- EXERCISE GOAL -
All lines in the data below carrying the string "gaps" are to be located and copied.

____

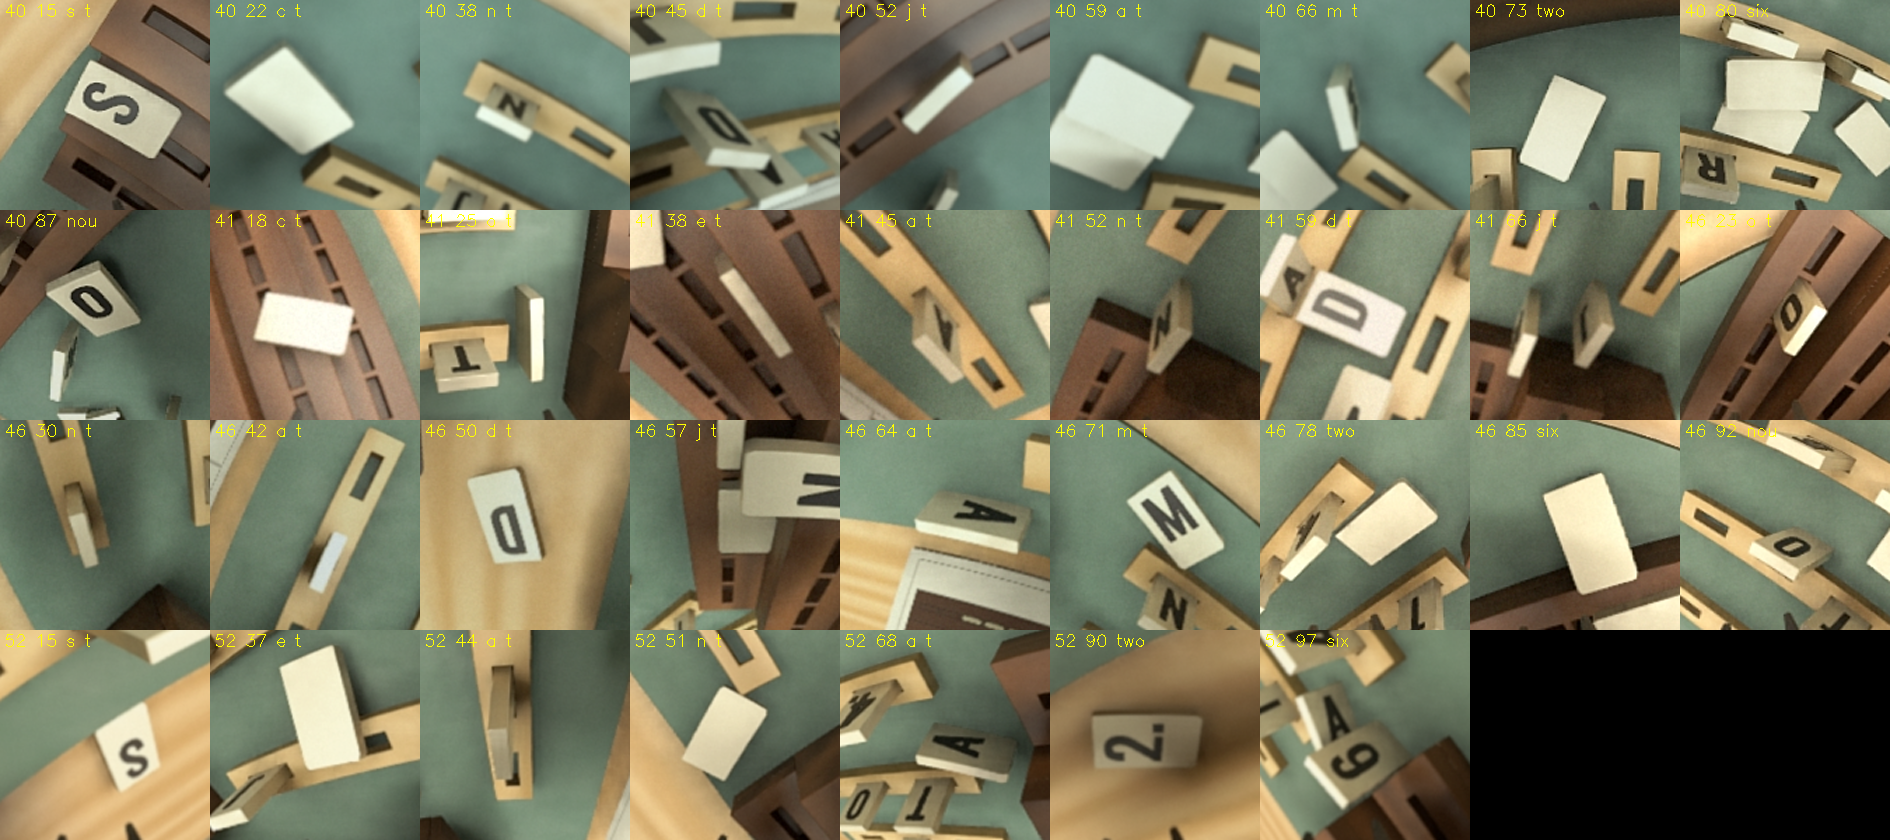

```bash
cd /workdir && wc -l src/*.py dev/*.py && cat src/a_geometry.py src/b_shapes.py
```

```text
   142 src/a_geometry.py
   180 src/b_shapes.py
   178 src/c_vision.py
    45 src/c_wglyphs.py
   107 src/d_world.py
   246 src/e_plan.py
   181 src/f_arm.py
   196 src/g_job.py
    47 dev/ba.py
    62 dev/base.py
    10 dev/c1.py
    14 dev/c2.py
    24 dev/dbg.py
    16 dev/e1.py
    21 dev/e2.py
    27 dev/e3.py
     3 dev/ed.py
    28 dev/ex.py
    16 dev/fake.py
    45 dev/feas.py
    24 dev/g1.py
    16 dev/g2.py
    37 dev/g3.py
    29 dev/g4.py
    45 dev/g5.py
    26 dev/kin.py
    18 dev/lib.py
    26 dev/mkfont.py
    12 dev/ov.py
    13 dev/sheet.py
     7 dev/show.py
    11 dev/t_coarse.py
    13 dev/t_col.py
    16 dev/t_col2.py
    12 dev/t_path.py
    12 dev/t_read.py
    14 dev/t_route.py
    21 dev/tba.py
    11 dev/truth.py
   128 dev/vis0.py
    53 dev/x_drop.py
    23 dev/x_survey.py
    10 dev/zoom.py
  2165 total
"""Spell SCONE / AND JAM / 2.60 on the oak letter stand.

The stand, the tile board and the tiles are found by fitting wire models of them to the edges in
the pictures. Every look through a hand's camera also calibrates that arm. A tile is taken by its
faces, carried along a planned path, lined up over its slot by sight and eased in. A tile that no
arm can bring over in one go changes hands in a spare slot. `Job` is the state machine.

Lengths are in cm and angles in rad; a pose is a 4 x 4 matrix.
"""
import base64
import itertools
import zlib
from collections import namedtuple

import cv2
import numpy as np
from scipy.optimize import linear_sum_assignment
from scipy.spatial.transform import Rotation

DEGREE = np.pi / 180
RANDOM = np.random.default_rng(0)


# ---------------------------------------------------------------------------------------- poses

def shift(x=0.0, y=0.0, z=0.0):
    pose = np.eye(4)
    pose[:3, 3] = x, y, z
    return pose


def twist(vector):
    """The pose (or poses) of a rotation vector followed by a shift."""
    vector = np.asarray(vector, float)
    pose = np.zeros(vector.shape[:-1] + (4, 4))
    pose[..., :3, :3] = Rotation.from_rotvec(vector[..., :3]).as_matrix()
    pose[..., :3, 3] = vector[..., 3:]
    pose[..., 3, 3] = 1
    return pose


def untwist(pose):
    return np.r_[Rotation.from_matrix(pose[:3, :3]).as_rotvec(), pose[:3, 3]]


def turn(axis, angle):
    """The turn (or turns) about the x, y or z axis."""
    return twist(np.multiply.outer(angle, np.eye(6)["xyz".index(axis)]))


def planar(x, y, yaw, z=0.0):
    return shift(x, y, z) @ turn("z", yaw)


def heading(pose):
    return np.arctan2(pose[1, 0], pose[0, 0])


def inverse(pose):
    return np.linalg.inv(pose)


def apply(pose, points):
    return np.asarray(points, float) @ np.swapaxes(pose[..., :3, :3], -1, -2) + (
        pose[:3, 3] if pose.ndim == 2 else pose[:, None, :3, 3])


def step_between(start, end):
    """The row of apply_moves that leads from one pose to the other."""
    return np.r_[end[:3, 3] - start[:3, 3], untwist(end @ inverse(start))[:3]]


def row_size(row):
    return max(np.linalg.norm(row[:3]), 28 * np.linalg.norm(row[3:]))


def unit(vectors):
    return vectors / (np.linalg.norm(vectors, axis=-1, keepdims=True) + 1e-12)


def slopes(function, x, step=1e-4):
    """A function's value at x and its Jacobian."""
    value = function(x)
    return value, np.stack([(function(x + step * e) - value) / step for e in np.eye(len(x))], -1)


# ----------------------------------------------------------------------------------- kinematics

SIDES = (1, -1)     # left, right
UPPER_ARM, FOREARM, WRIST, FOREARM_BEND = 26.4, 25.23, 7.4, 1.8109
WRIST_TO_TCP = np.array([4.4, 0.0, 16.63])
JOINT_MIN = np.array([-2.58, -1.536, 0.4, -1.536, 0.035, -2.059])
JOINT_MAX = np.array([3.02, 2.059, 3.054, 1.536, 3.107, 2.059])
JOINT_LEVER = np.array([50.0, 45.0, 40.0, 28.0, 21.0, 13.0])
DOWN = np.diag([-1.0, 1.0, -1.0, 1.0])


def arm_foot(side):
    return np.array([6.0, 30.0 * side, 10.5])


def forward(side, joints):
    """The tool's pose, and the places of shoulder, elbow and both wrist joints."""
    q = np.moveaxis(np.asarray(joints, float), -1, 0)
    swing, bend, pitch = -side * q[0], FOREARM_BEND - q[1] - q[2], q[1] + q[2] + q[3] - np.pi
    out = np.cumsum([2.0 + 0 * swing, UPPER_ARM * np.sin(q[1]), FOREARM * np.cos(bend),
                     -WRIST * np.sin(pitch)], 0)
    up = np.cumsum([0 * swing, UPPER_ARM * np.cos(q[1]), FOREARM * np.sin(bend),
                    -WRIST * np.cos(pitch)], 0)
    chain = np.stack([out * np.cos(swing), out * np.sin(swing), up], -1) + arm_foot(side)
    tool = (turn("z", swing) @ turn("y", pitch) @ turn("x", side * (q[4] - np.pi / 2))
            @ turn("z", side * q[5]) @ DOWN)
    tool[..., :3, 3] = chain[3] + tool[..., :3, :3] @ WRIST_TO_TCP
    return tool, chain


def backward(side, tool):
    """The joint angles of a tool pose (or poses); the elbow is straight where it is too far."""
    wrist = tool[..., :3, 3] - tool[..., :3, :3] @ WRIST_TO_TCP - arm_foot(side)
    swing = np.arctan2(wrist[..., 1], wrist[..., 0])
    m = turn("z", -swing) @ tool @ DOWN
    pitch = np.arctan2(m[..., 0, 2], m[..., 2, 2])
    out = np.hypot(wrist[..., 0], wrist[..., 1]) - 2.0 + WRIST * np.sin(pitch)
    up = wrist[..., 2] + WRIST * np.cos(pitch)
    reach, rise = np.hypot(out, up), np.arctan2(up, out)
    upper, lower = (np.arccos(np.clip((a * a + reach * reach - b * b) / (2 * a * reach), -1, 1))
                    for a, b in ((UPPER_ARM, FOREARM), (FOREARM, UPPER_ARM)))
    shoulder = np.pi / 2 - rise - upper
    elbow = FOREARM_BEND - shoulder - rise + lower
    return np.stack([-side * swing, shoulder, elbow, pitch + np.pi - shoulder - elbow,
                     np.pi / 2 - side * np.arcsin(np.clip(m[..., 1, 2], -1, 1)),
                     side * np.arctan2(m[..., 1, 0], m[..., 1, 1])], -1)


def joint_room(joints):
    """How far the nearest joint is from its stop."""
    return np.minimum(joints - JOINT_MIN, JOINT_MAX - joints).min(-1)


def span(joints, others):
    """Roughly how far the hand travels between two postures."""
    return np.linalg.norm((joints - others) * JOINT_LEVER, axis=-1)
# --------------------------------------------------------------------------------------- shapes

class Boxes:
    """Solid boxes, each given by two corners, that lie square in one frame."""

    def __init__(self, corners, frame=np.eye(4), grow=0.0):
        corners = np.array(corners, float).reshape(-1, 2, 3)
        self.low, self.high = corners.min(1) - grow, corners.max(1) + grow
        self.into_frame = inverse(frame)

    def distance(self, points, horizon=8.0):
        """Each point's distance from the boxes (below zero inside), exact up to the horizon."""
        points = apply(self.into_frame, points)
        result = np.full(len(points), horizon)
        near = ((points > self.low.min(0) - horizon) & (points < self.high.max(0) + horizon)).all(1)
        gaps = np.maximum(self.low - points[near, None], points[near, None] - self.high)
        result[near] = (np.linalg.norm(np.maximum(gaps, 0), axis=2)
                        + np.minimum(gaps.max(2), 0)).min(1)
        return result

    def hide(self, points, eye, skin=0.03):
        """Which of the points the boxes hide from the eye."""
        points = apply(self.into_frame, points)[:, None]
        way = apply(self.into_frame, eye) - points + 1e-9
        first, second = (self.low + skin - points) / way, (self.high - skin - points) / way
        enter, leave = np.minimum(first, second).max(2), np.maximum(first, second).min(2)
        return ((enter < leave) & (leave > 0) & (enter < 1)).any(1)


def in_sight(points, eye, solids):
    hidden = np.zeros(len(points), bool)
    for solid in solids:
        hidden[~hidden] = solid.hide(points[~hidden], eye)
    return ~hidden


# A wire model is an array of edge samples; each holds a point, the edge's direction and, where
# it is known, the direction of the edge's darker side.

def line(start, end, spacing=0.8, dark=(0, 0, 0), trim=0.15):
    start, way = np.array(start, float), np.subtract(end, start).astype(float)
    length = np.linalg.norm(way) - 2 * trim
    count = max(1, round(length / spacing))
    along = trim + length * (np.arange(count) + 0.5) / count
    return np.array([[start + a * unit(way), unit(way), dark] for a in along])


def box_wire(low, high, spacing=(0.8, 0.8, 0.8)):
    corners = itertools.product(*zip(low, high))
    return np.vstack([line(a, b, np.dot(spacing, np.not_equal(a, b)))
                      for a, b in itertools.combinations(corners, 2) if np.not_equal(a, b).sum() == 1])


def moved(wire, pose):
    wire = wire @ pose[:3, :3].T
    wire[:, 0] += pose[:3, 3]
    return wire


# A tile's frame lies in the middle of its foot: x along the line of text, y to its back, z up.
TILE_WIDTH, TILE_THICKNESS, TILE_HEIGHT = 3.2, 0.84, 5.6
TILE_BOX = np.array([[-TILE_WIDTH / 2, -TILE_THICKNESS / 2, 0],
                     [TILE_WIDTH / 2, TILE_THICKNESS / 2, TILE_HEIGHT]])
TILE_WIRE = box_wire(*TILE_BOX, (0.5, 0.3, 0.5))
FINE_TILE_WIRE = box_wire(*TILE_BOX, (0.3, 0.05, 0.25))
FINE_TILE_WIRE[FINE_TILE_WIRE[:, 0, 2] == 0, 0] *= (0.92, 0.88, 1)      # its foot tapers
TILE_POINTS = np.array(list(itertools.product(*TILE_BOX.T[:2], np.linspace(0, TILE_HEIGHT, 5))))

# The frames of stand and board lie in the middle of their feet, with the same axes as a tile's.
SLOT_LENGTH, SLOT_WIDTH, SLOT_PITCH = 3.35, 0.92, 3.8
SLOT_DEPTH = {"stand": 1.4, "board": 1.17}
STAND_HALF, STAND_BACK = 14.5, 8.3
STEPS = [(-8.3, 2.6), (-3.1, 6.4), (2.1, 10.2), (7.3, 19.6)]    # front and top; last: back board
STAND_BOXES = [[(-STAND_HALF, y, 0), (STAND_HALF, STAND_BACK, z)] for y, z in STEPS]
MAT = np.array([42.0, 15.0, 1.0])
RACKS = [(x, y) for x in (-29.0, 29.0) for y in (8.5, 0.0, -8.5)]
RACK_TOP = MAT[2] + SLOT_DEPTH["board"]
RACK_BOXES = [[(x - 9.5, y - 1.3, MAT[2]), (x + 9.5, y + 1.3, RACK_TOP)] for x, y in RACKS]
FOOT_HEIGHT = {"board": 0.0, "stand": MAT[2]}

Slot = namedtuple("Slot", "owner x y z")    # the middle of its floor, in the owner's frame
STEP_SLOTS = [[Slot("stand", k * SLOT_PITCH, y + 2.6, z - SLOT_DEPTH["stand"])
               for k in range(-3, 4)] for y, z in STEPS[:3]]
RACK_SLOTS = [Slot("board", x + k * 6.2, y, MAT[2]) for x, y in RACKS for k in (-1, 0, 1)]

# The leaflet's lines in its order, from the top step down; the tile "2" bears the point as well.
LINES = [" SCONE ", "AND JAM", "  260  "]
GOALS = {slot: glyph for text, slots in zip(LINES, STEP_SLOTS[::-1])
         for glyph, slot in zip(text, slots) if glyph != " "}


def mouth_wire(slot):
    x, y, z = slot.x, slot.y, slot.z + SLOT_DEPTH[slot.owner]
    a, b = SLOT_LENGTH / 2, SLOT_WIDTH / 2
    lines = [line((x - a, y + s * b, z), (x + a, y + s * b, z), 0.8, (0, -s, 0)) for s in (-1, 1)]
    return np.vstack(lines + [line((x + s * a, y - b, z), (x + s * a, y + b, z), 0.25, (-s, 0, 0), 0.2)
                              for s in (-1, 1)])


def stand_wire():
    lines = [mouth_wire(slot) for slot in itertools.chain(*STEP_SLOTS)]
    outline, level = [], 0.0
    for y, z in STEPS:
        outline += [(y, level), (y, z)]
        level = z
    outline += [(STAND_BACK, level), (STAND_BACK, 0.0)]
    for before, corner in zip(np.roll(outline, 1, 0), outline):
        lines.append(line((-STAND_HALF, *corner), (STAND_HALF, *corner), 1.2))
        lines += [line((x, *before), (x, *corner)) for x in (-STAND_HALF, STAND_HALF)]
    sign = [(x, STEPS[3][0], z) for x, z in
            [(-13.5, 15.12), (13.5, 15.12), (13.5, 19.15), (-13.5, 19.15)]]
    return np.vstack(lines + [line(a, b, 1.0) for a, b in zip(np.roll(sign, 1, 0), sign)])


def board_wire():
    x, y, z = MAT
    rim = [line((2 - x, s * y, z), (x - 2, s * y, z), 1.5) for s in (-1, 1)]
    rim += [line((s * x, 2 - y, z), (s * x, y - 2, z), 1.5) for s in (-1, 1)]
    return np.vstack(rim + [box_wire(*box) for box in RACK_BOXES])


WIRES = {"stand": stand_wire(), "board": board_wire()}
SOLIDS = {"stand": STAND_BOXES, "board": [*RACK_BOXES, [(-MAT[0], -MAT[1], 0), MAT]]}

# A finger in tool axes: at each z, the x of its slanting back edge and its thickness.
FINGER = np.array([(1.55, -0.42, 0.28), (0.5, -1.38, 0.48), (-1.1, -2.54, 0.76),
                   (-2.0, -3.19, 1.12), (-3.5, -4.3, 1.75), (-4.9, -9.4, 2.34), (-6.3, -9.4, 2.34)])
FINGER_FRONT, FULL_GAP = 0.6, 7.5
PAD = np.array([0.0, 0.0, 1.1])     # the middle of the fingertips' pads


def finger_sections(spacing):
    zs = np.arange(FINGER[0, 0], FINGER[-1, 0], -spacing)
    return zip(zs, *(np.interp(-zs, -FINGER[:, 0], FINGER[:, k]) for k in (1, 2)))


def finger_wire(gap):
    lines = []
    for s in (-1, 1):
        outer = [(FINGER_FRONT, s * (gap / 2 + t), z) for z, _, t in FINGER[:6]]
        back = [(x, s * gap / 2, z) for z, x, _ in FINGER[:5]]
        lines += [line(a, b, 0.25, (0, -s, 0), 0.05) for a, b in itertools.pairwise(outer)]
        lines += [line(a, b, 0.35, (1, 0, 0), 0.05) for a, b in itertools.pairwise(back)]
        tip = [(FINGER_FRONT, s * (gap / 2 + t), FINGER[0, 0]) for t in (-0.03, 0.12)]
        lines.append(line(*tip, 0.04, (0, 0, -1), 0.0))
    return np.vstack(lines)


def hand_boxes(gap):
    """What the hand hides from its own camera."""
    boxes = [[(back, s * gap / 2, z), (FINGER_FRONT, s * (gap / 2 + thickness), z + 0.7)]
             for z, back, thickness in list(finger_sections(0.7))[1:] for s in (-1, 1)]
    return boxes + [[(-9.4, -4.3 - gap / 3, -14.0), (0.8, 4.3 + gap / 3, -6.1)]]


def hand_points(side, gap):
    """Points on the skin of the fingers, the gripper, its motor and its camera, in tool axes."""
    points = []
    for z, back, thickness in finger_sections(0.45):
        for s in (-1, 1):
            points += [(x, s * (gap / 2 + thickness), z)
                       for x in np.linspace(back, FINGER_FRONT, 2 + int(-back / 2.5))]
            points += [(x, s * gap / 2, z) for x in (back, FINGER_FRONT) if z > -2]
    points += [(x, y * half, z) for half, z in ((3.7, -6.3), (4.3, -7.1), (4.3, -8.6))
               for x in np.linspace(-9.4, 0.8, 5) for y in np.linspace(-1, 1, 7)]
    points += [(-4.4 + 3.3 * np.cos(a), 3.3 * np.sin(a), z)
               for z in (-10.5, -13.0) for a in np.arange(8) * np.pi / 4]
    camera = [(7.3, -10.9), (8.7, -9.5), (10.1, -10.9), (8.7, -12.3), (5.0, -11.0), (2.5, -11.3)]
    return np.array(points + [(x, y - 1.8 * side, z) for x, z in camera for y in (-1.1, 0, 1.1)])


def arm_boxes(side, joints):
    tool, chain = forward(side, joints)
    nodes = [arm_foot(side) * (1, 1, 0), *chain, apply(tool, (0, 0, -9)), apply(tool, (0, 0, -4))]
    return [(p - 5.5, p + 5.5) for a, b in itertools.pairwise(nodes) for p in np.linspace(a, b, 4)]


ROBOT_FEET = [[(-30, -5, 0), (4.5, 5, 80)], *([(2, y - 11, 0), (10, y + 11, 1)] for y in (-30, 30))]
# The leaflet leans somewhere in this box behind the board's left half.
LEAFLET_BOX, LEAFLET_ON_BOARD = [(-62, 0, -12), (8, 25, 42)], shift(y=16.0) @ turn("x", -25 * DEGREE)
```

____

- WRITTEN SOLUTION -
        gaps = np.maximum(self.low - points[near, None], points[near, None] - self.high)
        result[near] = (np.linalg.norm(np.maximum(gaps, 0), axis=2)
                        + np.minimum(gaps.max(2), 0)).min(1)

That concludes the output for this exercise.